Amnesty International claims teen inmates are kept in solitary for up to 250 days at a stretch.

Amnesty International claims teen inmates are kept in solitary for up to 250 days at a stretch. Photo: ABC

The state of Australia’s youth detention system has been described as a “national shame” as further evidence emerges of harsh treatment of teenagers at a troubled Perth jail.

National Children’s Commissioner Anne Hollonds said a taskforce is needed to fix recurring problems in youth detention, adding she is pushing the attorney-general to raise the age of criminal responsibility.

“This should not just be left to be a states’ issue,” she told ABC Radio on Tuesday.

“We need a national approach just as we’ve taken, for example, with domestic violence.”

Her comments came after more proof of brutal treatment at Perth’s Banksia Hill Juvenile Detention Centre was revealed.

Video of a teenager being subjected to the use of a hogtie, or folding-up, technique – considered to pose a risk of suffocation or death – was broadcast on ABC’s Four Corners on Monday night.

The technique involves a person’s arms and legs being forced against their head and officers using their body weight to restrain the individual.

The practice was outlawed in Queensland in 2017, while the Northern Territory Royal Commission into the Don Dale Youth Detention Centre found it posed “significant risks of injury or death”.

Ms Hollonds said she was shaken by the fresh reports of mistreatment but added they were no different from the “horrors” of Don Dale.

“What we need now is accountability for action,” she said.

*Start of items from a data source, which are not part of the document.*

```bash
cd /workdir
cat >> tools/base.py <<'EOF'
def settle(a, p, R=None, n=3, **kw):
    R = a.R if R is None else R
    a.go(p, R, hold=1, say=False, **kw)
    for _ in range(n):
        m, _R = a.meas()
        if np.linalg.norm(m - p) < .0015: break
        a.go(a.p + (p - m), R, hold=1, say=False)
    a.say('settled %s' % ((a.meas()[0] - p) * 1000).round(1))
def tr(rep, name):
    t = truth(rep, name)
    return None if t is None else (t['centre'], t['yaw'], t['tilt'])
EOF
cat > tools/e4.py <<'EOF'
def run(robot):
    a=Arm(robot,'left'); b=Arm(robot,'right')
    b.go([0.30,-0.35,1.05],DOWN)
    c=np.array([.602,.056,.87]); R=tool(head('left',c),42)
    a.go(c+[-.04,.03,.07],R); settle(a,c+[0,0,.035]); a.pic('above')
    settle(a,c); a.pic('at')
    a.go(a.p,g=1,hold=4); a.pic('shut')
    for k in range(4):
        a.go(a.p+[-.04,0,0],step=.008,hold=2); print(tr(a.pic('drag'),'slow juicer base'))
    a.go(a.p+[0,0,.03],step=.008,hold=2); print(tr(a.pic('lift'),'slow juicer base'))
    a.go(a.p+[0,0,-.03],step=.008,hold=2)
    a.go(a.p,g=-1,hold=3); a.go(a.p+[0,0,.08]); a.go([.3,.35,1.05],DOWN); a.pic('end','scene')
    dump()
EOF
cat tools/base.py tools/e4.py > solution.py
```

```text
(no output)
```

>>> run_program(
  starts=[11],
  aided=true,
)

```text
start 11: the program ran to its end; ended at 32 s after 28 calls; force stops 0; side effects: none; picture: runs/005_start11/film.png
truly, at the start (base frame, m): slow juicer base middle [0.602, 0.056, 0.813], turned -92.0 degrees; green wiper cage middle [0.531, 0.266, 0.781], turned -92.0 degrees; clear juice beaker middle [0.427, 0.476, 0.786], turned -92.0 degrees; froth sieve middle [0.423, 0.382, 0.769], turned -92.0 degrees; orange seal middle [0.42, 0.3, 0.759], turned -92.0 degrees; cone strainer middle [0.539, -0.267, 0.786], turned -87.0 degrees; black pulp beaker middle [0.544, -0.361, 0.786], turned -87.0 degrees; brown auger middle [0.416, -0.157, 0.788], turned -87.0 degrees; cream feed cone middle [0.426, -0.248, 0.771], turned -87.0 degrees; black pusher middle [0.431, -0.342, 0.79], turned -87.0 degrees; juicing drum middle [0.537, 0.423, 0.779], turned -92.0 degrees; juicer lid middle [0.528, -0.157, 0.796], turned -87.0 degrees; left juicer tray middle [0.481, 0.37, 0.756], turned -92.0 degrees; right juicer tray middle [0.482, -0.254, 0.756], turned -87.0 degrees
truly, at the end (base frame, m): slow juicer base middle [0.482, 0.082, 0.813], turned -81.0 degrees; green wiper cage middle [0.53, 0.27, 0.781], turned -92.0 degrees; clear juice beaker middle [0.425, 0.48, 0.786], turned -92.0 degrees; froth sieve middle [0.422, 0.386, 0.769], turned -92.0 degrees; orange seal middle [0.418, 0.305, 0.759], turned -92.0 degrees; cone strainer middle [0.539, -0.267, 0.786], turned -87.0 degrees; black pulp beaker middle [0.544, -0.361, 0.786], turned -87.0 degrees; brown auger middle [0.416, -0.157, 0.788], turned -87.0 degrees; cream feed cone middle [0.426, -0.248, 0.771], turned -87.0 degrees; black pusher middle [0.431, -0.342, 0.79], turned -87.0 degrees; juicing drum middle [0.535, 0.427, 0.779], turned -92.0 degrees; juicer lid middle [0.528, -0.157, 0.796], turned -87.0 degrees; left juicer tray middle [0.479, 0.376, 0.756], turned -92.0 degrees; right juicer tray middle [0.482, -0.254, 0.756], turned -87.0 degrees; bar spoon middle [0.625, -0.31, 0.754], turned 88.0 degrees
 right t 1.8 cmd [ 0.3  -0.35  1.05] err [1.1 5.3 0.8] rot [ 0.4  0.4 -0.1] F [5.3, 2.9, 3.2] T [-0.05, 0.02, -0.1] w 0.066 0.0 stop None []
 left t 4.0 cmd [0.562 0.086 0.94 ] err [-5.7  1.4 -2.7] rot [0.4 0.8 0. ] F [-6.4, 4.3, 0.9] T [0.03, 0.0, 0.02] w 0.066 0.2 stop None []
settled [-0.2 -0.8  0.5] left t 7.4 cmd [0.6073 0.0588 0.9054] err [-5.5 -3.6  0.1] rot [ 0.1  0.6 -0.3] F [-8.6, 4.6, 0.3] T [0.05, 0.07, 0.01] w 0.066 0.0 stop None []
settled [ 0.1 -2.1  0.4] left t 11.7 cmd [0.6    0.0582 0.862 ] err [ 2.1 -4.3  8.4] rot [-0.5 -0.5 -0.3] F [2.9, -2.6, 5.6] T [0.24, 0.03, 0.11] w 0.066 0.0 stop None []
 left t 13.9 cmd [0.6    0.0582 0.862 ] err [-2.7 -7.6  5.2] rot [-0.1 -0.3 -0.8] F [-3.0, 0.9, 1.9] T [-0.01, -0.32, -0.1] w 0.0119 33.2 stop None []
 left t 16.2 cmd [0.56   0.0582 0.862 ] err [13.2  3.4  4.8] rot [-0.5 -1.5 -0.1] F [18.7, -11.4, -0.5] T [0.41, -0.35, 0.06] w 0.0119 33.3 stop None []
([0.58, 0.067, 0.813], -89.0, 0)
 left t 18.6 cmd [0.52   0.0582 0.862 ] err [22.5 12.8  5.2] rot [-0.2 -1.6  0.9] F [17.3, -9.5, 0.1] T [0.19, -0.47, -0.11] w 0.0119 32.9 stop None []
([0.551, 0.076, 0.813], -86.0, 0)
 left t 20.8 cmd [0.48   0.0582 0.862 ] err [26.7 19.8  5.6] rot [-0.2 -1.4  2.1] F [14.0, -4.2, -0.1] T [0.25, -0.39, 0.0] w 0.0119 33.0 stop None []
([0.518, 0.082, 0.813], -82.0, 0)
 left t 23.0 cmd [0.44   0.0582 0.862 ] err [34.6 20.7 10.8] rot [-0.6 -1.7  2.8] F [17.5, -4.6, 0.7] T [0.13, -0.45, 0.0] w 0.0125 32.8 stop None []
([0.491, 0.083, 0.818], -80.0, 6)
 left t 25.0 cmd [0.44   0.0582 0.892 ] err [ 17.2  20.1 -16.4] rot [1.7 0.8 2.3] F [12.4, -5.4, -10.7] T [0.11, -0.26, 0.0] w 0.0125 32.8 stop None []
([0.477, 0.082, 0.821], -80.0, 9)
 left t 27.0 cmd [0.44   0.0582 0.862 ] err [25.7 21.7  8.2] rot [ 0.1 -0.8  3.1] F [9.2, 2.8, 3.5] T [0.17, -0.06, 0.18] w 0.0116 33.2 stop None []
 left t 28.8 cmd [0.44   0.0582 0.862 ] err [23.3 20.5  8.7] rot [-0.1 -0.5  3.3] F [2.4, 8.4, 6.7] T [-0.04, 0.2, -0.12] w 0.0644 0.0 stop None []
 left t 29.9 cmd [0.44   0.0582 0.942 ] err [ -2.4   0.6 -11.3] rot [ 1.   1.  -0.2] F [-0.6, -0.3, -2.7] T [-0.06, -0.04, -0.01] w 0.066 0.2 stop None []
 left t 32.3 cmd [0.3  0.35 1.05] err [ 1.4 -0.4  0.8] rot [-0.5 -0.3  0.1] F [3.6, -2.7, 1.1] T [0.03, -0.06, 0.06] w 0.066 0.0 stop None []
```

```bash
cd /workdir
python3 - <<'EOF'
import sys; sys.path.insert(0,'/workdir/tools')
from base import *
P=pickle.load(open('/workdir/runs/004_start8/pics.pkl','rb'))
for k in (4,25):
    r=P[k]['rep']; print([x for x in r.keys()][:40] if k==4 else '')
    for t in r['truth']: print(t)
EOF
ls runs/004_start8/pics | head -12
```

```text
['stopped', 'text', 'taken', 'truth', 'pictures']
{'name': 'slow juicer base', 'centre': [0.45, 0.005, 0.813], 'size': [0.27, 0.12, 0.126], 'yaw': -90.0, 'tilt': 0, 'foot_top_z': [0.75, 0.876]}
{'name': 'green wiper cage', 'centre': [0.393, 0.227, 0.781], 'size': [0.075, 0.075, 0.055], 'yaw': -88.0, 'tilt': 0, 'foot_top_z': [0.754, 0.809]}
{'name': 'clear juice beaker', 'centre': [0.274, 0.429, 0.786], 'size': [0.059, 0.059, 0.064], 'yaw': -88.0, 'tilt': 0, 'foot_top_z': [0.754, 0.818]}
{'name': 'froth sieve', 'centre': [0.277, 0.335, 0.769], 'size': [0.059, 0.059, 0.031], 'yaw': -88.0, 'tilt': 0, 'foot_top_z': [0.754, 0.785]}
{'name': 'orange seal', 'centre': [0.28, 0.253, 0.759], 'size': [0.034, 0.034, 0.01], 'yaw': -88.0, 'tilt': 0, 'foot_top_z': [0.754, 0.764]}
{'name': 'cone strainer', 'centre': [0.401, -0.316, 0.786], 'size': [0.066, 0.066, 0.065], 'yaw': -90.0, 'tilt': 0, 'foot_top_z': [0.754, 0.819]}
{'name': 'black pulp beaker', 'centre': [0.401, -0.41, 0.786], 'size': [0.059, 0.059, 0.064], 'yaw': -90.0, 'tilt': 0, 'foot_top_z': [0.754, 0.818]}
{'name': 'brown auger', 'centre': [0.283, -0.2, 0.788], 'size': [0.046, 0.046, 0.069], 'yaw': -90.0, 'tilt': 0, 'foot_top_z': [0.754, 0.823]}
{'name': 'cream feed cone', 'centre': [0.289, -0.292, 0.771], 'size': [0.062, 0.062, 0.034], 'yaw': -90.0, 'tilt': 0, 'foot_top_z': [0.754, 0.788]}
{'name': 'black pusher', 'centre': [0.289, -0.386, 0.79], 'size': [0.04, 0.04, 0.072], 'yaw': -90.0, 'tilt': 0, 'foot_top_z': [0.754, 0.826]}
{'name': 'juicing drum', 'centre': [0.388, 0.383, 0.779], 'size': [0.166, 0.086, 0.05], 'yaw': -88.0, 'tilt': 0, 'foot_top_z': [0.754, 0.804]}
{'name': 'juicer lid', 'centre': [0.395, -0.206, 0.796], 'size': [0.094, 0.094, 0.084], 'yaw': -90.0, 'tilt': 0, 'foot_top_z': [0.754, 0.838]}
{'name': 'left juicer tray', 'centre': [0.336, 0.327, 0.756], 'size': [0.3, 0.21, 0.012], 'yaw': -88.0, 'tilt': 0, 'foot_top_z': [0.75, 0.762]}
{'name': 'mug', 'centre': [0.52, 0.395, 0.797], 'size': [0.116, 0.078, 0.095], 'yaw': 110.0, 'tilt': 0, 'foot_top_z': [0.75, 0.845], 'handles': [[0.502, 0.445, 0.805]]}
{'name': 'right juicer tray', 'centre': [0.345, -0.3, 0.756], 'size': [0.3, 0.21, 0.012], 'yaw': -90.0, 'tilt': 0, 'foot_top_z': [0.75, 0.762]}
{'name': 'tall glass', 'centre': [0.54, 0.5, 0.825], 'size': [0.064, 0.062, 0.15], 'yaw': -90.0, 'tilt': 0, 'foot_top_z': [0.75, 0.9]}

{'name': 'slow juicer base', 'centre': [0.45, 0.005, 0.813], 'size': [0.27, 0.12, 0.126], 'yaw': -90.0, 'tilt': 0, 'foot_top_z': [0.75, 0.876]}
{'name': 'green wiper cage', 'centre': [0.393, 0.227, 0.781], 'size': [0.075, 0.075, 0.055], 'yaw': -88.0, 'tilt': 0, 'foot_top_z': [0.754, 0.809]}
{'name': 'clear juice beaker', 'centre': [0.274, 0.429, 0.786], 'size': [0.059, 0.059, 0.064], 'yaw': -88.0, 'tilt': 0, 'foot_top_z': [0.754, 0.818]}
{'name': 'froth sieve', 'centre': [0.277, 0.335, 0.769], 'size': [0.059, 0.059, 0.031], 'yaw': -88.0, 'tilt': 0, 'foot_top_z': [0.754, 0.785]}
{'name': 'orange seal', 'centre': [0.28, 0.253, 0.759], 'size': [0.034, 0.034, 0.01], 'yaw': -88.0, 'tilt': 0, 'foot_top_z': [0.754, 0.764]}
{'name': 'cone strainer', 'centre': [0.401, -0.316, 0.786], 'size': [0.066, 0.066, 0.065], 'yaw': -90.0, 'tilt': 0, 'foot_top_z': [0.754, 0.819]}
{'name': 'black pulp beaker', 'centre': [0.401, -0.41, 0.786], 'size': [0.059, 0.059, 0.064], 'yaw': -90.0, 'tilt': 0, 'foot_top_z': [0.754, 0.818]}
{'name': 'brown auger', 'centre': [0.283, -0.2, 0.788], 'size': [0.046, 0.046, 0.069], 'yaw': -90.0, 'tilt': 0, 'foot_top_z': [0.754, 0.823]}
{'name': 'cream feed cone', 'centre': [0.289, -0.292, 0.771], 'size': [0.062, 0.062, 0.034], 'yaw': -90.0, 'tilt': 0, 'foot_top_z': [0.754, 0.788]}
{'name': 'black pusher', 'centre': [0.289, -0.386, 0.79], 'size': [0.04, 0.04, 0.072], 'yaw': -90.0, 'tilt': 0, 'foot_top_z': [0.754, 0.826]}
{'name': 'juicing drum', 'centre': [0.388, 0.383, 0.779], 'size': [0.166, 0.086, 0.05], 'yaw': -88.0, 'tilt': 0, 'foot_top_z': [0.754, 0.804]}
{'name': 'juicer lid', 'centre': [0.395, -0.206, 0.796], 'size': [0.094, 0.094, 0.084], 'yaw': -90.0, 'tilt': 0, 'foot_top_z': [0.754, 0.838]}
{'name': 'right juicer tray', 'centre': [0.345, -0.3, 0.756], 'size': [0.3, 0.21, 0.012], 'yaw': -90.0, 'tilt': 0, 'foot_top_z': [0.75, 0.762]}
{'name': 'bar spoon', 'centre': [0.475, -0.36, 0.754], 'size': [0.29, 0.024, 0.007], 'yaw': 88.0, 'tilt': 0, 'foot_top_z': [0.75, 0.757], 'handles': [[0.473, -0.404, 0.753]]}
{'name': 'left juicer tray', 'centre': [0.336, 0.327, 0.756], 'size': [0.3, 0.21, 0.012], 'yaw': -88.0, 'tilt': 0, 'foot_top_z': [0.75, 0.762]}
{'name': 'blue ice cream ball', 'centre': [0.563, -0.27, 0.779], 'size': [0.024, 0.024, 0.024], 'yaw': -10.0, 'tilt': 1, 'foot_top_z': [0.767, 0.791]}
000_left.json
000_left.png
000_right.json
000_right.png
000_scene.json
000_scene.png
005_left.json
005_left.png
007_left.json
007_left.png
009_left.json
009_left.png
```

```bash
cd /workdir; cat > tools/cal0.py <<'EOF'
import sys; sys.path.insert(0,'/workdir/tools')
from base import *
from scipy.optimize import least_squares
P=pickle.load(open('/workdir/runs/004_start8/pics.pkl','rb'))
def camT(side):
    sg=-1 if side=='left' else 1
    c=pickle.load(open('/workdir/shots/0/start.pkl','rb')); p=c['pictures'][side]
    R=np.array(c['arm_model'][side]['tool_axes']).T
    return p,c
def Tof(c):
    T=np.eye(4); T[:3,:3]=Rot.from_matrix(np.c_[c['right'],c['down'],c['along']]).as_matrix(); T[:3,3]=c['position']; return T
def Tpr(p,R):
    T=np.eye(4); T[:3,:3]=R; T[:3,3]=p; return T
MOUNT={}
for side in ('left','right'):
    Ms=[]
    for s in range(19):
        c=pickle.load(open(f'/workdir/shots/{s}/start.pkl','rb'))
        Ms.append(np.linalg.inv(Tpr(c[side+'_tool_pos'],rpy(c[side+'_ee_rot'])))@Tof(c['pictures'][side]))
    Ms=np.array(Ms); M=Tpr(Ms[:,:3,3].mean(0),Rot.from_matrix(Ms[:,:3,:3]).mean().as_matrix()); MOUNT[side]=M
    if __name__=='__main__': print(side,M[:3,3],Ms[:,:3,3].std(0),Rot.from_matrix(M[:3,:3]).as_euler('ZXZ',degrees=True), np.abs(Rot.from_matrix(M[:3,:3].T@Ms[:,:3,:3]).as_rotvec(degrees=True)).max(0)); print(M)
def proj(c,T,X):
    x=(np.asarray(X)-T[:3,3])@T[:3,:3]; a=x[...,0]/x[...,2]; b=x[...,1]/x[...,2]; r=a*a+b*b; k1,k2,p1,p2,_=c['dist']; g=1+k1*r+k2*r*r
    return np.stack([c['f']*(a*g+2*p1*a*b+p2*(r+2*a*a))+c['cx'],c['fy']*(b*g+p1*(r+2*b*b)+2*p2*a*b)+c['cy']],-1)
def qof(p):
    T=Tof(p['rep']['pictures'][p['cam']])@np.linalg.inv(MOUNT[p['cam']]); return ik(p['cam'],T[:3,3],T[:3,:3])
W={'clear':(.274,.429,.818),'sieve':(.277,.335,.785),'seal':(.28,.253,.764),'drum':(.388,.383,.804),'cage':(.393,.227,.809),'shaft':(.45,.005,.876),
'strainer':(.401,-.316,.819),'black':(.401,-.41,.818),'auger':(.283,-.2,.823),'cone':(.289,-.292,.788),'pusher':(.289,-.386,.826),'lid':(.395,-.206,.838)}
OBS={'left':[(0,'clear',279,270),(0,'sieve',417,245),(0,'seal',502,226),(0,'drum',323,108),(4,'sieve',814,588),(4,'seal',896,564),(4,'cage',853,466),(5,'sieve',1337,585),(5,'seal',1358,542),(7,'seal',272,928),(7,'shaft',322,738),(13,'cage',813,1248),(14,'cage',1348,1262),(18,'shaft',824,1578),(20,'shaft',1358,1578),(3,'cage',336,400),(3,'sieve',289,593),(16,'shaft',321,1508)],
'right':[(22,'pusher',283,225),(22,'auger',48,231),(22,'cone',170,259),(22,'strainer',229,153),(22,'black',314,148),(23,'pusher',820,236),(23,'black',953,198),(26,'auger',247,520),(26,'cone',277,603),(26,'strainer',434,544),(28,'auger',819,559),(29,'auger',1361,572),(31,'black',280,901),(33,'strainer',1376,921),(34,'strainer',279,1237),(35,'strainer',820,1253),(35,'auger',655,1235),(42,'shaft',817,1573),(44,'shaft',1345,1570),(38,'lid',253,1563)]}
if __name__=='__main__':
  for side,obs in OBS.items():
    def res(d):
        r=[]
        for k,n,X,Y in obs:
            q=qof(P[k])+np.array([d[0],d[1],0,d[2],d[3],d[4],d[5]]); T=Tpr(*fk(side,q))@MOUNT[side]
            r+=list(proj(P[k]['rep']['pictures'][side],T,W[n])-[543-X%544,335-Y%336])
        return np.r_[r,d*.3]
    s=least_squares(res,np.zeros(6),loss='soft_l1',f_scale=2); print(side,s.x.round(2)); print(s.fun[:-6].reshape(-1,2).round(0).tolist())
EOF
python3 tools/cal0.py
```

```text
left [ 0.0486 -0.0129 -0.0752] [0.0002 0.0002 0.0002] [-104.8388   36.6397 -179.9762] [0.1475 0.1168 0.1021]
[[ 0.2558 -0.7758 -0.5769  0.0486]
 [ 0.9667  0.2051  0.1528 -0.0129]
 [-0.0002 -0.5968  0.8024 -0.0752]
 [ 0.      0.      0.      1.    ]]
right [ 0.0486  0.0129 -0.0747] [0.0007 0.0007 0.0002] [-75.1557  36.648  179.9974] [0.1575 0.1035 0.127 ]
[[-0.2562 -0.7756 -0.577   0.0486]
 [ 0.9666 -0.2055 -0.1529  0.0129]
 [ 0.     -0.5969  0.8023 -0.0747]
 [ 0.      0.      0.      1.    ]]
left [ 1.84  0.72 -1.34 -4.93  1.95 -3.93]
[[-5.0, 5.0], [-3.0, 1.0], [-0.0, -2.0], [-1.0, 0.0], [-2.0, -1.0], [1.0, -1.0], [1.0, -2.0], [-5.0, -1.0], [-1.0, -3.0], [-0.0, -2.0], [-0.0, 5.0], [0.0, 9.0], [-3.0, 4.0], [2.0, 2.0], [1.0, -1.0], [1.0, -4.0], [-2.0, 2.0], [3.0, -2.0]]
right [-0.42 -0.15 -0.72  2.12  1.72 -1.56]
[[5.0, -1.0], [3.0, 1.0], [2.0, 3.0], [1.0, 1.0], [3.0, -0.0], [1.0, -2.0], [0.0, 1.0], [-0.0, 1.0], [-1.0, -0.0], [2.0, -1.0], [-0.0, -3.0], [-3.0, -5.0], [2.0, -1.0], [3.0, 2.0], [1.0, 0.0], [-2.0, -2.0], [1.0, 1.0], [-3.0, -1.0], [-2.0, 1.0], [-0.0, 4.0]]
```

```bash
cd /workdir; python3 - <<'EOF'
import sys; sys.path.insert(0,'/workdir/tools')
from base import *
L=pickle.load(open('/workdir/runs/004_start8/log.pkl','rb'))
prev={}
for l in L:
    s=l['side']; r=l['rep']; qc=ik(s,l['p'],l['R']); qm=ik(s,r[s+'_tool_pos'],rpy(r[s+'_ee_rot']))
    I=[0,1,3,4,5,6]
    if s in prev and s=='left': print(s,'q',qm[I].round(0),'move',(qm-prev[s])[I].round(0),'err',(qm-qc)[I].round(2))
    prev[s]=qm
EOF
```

The WA Department of Justice said prison officers were only authorised to use the folding-up restraint as a last resort when there was a safety risk to staff or other detainees.

This comes after WA’s custodial services inspector described conditions at Banksia Hill as “inhumane” after visiting in December, and raised concerns over 24 suicide attempts at the detention centre between January and November last year.

Calls to raise age of responsibility

Four Corners also revealed a council of attorneys-general report, finalised in 2020 but never publicly released, recommended lifting the criminal age of responsibility nationwide to 14.

“They know the truth that locking up young children does not keep the community safer … we need to get on with this now,” Ms Hollonds said.

“This is an absolute national shame.”

The children’s commissioner said she had contacted Attorney-General Mark Dreyfus and other ministers to raise issues about the youth justice system in the hope of seeing a federal-led approach to fixing the ongoing issues.

“I’m hoping now that we may be able to actually have that conversation about what we do nationally to transform youth justice in this country,” Ms Hollonds said.

A report released on Tuesday also highlighted high youth incarceration rates in Queensland, which the Justice Reform Initiative said had more children in detention than any other state or territory.

The vast majority of the youths in custody were yet to be sentenced.

Justice Reform Initiative executive director Mindy Sotiri said building more prisons, as the Queensland government planned to do with its proposed $500 million youth prison expansion, did not deter crime or rehabilitate offenders.

A group of organisations including Amnesty International, doctors groups and the Law Council of Australia has been campaigning for the criminal age of responsibility to be increased to 14 in all states and territories.

Royal Australasian College of Physicians president Jacqueline Small said more needed to be done to ensure children weren’t incarcerated for behaviours that were a direct consequence of their young age.